Stevenson says NPA ignores queer concerns

'Why is our gay candidate token and other gay candidates a measure of diversity?': Ladner


Tim Stevenson, Vancouver’s only openly gay city councillor, secured his party’s nomination last month to seek a third term on council in the upcoming municipal election, Nov 15.

If re-elected, Stevenson says he will lobby for a stronger queer presence in city hall —something he claims the NPA, which currently holds a majority of the seats on council, has ignored.

“The NPA really have had a dreadful term, particularly in regard to the GBLT community,” he says. “The most they have done is proclaim Pride Week. Well, every administration has proclaimed Pride Week. Big deal!”

Under former COPE mayor Larry Campbell, Stevenson was appointed liaison to the queer community, a position he says he took great pride in. “As soon as the NPA came in, they shut it down,” says Stevenson, “They’ve let it go and took it for granted.”

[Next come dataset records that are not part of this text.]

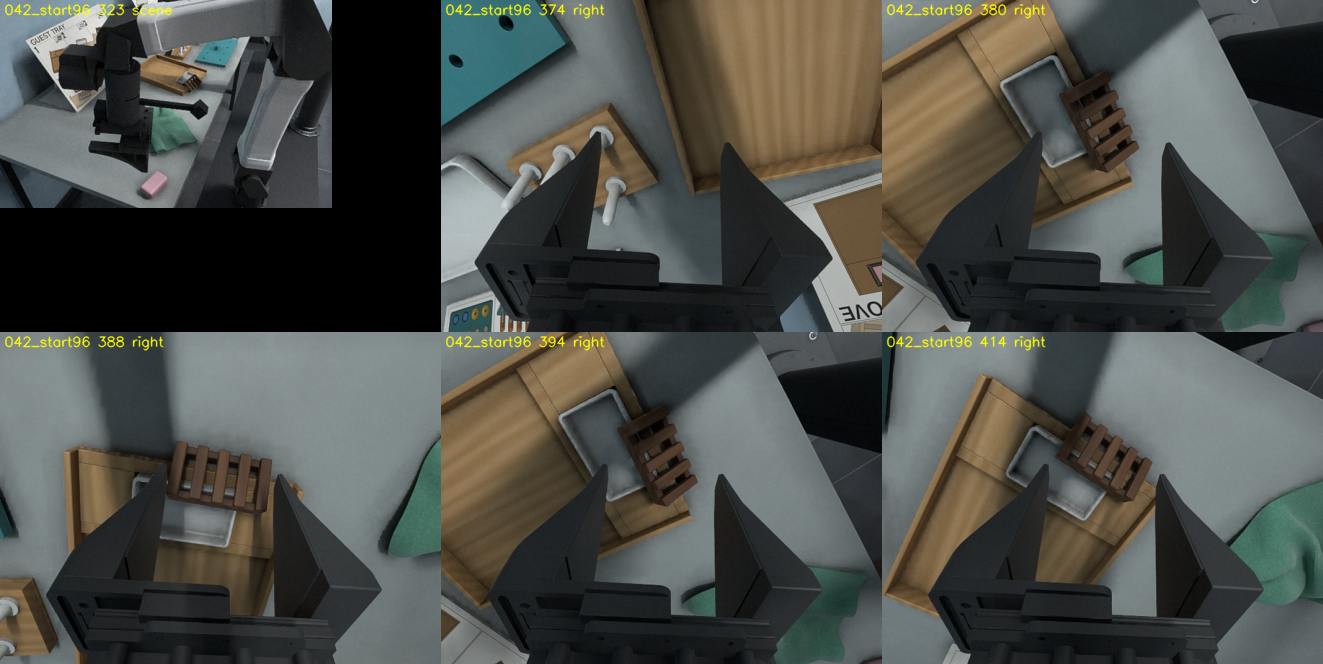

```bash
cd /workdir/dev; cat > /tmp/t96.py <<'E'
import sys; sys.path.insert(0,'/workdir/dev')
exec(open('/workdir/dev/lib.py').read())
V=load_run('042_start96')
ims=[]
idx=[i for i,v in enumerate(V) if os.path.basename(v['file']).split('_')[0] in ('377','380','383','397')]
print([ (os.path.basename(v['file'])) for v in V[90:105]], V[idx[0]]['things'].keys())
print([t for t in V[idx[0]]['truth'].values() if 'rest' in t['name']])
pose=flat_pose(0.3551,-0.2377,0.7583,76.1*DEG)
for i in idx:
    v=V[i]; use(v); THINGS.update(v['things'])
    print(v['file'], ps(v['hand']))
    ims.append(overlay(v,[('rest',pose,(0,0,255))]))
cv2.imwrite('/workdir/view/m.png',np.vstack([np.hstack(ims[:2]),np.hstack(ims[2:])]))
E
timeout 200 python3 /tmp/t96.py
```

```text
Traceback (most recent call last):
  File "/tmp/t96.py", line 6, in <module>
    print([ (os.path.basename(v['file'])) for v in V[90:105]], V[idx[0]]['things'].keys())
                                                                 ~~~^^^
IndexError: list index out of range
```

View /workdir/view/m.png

Stevenson says that addressing the concerns of the queer community is an important task —one that should have never been pushed aside. “We turned the atmosphere toward gay and lesbian people completely around. We opened up city hall and made it a friendly, exciting and open place. We were saying to the community, ‘Welcome! It’s your city hall,'” he says.

But NPA mayoral hopeful Peter Ladner says gay issues are important to the NPA too and promises that his party’s gay city council nominee, Sean Bickerton, will play an important role in addressing queer issues if elected.

Ladner dismisses suggestions that the NPA scrambled to find what some critics have called a token gay candidate in Bickerton after refusing to let transsexual sex worker activist Jamie Lee Hamilton seek a spot on the party slate.

“Why is our gay candidate token and other gay candidates a measure of diversity?” asks Ladner.

Stevenson counters that the way the NPA campaign has been run —with the NPA allegedly approaching more than one gay candidate to join their camp —suggests the party was desperate to have some queer representation on board.

Lesbian COPE city council nominee Ellen Woodsworth agrees with Stevenson that a stronger queer voice is needed in city hall and that issues concerning the queer community must be taken more seriously.

Before the NPA won a majority in 2005, says Woodsworth, “we had leaders of the Pride movement sitting in the council chamber’s seats, talking about the past and what we wanted to do in the future.”

Woodsworth, who sat on council with COPE from 2002-2005, believes that in the last civic election it was the COPE/Vision split that led to the NPA’s renewed majority. “They [the NPA] didn’t have queer candidates and it didn’t seem to be an issue in their party,” she claims.

 

Stevenson and Woodsworth have both said housing, community identity and safety are key issues they hope to tackle if on council next term. Ladner says community safety also tops his agenda and confirms that the city has given the go-ahead to hire 96 new police officers for the Vancouver Police Department (VPD), which will begin to patrol this year.

During his campaign Ladner says he talked to people and became aware of community requests for more policing in the gay village. He says he has spoken to the VPD about the possibility of more police presence in the West End. “I can’t tell police what to do,” he says. “But I can bring it to their attention.”

Woodsworth would like to see a collaborative plan developed with the VPD for more policing in the gay village. She also wants the VPD to re-designate a dedicated liaison to the gay community, a position that was created after Aaron Webster’s fatal gaybashing but later axed.

“There needs to be a queer liaison for the police,” Woodsworth says.

“There needs to be funding for neighbourhood programs.

We need to help The Centre find a location that is large and physically accessible, and Pride needs to go back into city hall,” she adds, noting that Ladner has had ample time to work on any of these projects during his six years on council.